CASO GARLASCO: MARCO POGGI, 'NON RICORDO L'ULTIMO SALUTO A CHIARA, ANNI DIFFICILI E DEVASTANTI'
(Adnkronos) - "Per quanto possa esser stato difficile e devastante quest'ultimo anno e mezzo, niente può essere paragonato ai primi anni, dopo quel 13 agosto". Lo afferma Marco Poggi in un'intervista rilasciata a 'Quarto grado' con cui rompe il silenzio durato quasi 19 anni dall'omicidio della sorella Chiara.
Quella dell'agosto 2007 era la prima vacanza in cui la ventiseienne rimaneva da sola a casa, ma la mattina della partenza "purtroppo è un ricordo che è sfumato completamente e mi spiace. Non mi ricordo l'ultimo saluto" a Chiara, "non lo ricordo più".

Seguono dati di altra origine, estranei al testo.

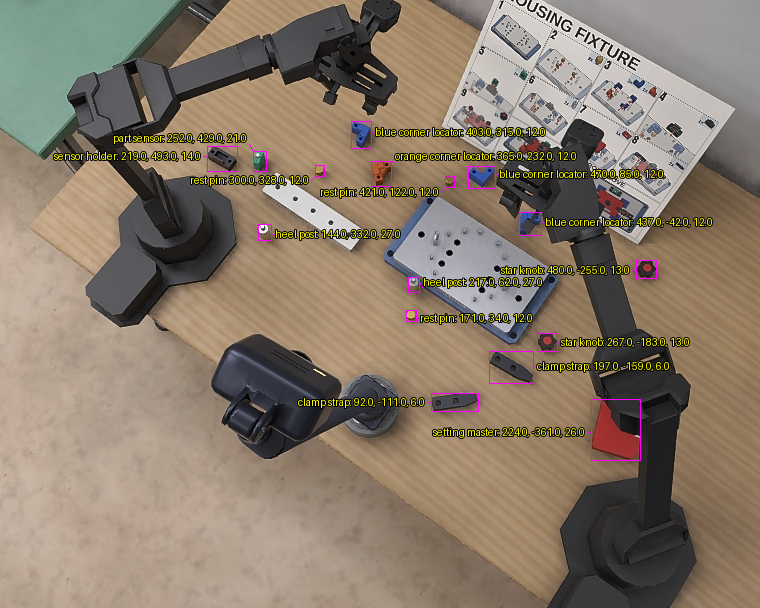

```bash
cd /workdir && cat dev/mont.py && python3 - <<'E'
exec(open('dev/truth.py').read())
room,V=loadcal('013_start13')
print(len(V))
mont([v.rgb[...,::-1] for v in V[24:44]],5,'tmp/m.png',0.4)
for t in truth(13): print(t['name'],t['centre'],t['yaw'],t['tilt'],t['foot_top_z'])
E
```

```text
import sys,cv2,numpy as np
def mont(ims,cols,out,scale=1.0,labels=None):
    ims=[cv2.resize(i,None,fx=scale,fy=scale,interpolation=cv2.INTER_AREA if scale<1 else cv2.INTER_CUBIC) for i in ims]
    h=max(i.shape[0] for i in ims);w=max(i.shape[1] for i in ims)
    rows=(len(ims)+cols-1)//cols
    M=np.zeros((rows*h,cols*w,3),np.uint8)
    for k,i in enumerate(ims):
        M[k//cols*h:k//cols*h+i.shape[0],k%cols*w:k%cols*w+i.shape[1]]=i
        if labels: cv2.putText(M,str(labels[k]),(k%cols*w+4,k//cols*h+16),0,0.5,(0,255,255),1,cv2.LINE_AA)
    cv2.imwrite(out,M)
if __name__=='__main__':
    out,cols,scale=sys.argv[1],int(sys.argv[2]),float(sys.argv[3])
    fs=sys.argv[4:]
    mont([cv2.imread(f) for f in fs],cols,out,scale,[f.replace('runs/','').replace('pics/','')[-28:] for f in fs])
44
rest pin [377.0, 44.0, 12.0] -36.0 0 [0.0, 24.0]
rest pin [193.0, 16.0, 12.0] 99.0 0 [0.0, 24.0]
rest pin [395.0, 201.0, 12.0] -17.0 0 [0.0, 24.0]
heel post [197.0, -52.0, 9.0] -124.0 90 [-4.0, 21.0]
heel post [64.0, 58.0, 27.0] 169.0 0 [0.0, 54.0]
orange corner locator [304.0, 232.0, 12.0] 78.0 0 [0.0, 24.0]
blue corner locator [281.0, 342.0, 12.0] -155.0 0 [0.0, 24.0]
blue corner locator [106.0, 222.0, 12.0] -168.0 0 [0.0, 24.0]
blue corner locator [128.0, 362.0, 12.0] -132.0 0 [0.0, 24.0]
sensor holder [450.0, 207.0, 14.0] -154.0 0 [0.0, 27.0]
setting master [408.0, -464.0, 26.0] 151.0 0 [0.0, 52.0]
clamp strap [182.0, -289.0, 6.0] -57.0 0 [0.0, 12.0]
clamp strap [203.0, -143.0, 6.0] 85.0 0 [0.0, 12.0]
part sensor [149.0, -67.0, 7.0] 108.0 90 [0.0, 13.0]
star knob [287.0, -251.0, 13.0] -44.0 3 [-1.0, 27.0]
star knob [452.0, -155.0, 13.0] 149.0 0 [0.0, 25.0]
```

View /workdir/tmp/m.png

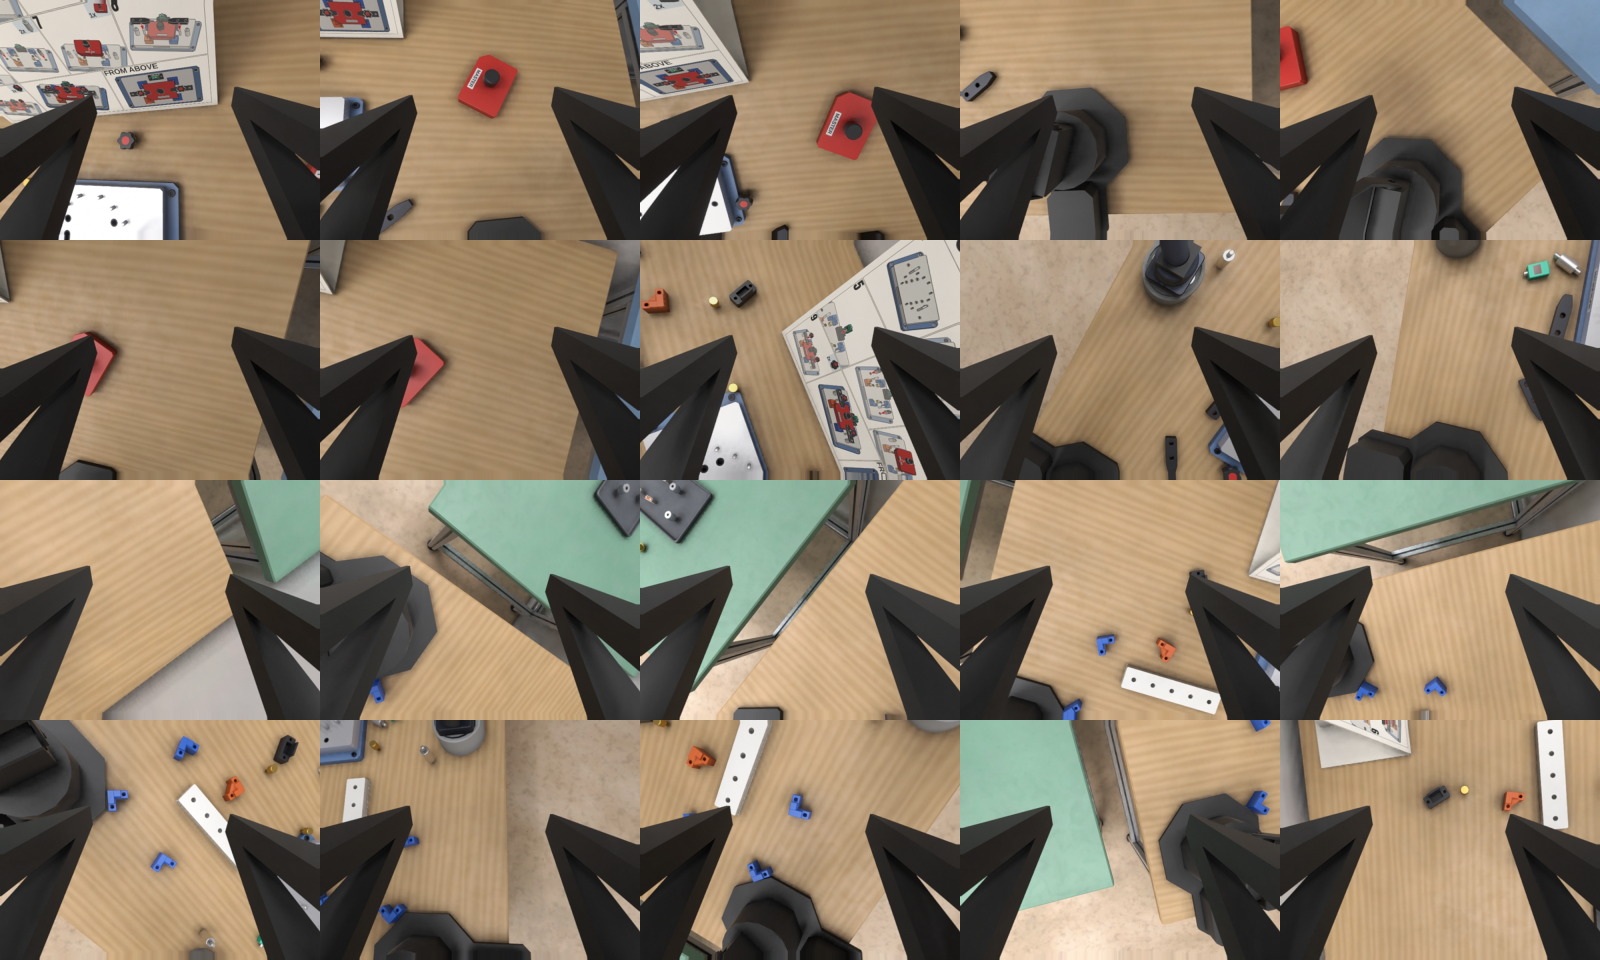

La notizia raggiunge Marco Poggi e il padre Giuseppe mentre sono in un rifugio ad alta quota. E' il padre dell'amico Biasibetti a parlare al telefono con i soccorritori. "Lui, anziché dirci che era venuta a mancare Chiara, ci aveva detto che non si era sentita bene mia mamma e che era in ospedale.
Da lì, è arrivata una jeep del soccorso alpino a prenderci. Siamo scesi a valle e mio papà ha chiamato mia mamma per sapere come stava, in quel momento ho saputo quello che era successo. Poi siamo tornati a Garlasco" racconta. "E' stato un viaggio un po' interminabile, con un lungo silenzio, mi ricordo questo".
Otto mesi dopo la villetta di via Pascoli viene dissequestrata e la famiglia rientra a casa. "I ricordi di Chiara erano lì e noi volevamo tornare dove potevamo rivivere e alimentare questi ricordi" conclude Marco Poggi.
LA VERITÀ DI MARCO POGGI: «SEMPIO NON C’ENTRA, SPERO FINISCA QUESTO GIOCO SULLA VITA DI MIA SORELLA»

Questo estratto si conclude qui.